Autopsie d'une dataviz [2] : un arbre généalogique croisé

L'arbre généalogique de Game of Thrones publié en début de semaine sur ce blog a mis beaucoup, beaucoup de temps à voir le jour. Petit billet sur l'ensemble de la démarche, et surtout sur ses rebondissements.

Un arbre généalogique de Game of Thrones (GoT), voilà une idée qui me trottait dans la tête depuis un moment. Ca datait peut-être de ce croisement très rapide des familles dans la saison 1, où j'avoue m'y être pas mal perdu.

J'ai décidé de franchir le cap après deux étapes :

  • la recherche d'infographies/dataviz antérieures qui se seraient déjà emparé de la chose. J'ai trouvé notamment deux images (par ici et par là) mais rien de plus vaste, l'ensemble se cantonnant globalement au casting de la série.
  • la découverte de wikis très documentés (La Garde de nuit en français et A wiki of ice and fire en anglais). Possibilité de recouper et de ne pas être dépendant d'une unique source, que du bon !

De plus, chaque maison était illustrée avec des arbres généalogiques "classiques", mais on pouvait déjà repérer des erreurs sur ce type de graphique. Un exemple avec les Arryn :

  • si on lit l'arbre de haut en bas, on repère un ancêtre, deux grands-parents, sept parents, deux enfants, et un petit-enfant... colorés en bleu clair, bien sûr !
  • sauf qu'en fait il y a des doublons : Jon et Rowenna Arryn apparaissent deux fois sur la même ligne et Denys Arryn apparaît à la fois comme grand-parent et comme parent... Pas génial tout ça !

Le vrai défi allait consistait à croiser les branches des grandes familles de GoT en tenant compte de l'inégalité des arbres de chacun. Pour l'illustrer, les Targaryen sont grands de 70 noms quand les Martell nommés dans les livres ne sont qu'une vingtaine. Et pourtant les deux familles doivent communiquer...

Première piste, premier échec

Je me suis d'abord orienté sur JavaScript InfoVis Toolkit  (JIT) en me rappelant le très bon travail d'Alexandre Léchenet sur la composition des cabinets gouvernementaux.

Après quelques tests, il est apparu un défaut majeur de JIT pour ce type de projets : un parent peut avoir plusieurs enfants, mais pas l'inverse. Ca marche seulement sur un niveau, mais pas plus !

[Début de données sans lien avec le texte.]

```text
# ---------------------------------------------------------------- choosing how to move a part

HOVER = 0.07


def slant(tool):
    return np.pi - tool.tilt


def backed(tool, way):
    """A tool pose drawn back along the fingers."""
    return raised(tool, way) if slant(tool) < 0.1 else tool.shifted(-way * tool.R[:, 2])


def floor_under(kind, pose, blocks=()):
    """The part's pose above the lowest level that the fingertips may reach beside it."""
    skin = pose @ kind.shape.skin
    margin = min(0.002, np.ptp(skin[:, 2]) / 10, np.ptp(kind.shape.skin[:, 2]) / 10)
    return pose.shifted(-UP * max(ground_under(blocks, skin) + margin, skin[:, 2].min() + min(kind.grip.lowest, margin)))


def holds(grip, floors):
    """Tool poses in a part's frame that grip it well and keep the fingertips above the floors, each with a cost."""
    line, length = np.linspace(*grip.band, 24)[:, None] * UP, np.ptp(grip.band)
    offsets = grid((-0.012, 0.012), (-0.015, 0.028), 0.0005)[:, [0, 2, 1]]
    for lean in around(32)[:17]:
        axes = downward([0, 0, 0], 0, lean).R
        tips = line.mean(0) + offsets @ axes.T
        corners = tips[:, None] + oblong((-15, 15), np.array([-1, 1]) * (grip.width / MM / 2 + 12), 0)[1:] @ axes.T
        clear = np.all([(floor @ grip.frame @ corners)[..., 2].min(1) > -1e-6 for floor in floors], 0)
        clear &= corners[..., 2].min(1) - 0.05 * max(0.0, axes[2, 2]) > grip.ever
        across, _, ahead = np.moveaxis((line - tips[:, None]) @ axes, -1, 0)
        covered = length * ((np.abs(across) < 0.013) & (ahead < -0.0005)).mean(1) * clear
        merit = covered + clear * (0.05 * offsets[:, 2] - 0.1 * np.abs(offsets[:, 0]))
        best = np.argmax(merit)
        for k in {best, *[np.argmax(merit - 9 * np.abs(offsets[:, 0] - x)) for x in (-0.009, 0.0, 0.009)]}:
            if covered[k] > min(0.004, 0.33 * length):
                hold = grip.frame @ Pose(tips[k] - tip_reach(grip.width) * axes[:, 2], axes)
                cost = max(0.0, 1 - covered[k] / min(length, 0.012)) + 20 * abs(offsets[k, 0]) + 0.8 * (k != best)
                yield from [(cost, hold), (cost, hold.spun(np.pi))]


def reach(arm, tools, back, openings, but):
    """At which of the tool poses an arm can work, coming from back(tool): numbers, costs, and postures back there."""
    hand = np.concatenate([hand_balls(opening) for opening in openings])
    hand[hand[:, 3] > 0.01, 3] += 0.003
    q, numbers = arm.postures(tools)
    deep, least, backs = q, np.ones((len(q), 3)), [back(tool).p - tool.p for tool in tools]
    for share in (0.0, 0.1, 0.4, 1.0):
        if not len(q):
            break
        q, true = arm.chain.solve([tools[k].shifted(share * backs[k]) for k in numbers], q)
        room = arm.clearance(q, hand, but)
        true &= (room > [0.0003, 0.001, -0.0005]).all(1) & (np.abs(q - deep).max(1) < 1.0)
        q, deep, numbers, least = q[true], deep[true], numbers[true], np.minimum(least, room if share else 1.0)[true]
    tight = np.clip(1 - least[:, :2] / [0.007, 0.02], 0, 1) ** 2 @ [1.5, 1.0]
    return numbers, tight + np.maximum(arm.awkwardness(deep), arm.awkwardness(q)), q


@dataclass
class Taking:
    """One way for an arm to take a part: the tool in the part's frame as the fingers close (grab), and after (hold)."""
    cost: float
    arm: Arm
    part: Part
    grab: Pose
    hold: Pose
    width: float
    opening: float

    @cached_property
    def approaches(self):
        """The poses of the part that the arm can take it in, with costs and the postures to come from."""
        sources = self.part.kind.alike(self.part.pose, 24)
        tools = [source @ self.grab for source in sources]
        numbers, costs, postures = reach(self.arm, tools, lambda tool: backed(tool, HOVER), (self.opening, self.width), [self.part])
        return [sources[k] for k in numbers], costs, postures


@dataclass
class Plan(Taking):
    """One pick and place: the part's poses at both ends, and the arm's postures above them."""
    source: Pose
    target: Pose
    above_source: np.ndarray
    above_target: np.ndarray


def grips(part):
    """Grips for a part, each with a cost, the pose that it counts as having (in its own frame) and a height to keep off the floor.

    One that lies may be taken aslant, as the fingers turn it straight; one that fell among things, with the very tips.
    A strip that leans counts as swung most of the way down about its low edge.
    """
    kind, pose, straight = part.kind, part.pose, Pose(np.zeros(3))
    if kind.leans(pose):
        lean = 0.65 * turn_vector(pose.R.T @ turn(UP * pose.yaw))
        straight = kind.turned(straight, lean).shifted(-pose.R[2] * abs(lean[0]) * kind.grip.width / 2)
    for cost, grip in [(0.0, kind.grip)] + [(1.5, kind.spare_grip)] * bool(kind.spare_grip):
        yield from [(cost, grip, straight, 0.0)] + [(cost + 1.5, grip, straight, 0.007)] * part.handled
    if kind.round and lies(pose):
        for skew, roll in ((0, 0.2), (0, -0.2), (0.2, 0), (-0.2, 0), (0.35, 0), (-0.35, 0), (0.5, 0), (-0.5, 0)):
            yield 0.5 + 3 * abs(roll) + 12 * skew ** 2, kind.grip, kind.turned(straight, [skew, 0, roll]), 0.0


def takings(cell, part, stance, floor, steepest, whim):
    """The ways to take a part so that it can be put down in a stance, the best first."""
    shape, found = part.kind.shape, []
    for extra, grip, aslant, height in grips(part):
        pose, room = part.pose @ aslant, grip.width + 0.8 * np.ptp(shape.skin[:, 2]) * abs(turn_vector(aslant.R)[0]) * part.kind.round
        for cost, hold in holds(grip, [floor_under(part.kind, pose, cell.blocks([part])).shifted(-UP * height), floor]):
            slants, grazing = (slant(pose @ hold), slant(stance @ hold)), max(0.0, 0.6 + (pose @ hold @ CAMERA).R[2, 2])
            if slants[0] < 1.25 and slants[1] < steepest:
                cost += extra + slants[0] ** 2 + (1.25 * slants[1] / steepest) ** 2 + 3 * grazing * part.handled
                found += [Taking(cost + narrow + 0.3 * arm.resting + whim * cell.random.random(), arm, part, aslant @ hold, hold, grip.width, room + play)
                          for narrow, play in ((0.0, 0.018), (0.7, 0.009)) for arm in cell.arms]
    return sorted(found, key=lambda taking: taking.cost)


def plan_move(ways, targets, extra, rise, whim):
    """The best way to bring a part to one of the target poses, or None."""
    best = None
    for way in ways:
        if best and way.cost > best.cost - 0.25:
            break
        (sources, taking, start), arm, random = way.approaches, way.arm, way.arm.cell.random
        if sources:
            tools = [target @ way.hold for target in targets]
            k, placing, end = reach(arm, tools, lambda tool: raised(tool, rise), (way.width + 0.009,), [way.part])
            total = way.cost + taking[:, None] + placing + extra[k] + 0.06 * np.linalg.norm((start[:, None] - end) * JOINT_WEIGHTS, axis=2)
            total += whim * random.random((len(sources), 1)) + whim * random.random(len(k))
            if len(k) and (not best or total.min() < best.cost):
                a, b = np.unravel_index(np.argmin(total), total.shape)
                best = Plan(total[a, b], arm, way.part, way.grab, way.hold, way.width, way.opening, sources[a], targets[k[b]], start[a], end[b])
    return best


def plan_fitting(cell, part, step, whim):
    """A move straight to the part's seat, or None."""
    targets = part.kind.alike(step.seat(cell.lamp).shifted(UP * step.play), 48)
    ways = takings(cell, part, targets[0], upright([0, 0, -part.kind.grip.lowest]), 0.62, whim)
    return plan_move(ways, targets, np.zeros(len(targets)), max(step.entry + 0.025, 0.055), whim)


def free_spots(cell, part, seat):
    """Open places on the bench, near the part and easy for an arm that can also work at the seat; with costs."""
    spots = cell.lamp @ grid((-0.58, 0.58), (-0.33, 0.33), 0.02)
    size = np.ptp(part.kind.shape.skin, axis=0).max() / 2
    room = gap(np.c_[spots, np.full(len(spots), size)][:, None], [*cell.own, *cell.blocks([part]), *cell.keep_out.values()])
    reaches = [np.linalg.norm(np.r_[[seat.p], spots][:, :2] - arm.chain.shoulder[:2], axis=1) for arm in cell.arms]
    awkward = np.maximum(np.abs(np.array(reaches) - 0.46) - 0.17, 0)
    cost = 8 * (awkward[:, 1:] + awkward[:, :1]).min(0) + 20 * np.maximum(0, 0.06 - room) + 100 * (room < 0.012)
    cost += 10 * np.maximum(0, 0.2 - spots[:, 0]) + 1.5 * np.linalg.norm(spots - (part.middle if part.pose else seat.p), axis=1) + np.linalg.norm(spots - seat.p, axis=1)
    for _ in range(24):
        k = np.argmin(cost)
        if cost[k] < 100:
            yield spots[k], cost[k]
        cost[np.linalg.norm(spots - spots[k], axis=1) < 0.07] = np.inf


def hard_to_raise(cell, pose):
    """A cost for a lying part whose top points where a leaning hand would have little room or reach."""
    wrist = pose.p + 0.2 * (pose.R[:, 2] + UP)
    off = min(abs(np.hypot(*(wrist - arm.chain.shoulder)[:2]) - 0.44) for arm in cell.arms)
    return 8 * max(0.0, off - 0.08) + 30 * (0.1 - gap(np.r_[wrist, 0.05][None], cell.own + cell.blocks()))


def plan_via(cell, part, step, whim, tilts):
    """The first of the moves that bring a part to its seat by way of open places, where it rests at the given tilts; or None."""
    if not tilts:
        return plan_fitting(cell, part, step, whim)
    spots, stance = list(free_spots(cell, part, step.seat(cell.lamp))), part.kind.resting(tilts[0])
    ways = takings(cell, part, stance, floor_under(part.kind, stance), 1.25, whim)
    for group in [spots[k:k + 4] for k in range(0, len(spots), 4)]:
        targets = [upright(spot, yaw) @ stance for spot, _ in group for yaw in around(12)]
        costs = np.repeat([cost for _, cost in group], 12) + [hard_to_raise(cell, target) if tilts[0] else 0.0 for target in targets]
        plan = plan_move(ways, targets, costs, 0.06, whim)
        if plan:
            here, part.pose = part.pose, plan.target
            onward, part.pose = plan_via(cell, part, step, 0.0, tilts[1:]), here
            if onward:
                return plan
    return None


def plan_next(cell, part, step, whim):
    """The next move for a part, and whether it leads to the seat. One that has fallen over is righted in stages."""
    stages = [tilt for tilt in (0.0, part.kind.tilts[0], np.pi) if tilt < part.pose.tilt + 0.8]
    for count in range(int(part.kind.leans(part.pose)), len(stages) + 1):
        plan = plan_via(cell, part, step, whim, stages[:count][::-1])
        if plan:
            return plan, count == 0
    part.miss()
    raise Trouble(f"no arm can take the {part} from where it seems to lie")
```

J'ai regardé l'ensemble du Google Group consacré à JIT, et sur trois questions relatives à un arbre généalogique, aucune n'avait de réponse. J'étais bien parti pour abandonner quand je suis tombé sur cet article du Visualization Lab de Berkeley (une mine d'or d'inspiration pour le peu que j'en ai vu).

Les universitaires commençaient en décrivant le rapide problème d'envergure des arbres classiques trop grands, exposaient des pistes, avant de conclure sur un arbre généalogique fait à partir d'un "force-directed layout", avec les noeuds séparés selon un algorithme. L'idée m'a paru bizarre au début, mais je connaissais un outil assez facile pour tenter le coup.

D3 à la rescousse

Data-Driven Documents (D3) est une librairie Javascript open source programmée par Mike Bostock, ancien chercheur à Stanford oeuvrant aujourd'hui pour le prestigieux New York Times. Elle est pour beaucoup LA référence en matière de data, et offre un catalogue très très large. Dont des force-directed layouts.

Vous en avez un exemple avec les interactions entre les personnages du roman Les Misérables. Le principe pour le traitement des données est simple via Google Docs : une feuille pour les noeuds, une feuille pour les liens, un petit coup de Mr Data Converter (merci @alphoenix pour m'avoir aiguillé dessus ;-)) et on peut commencer les tests en local.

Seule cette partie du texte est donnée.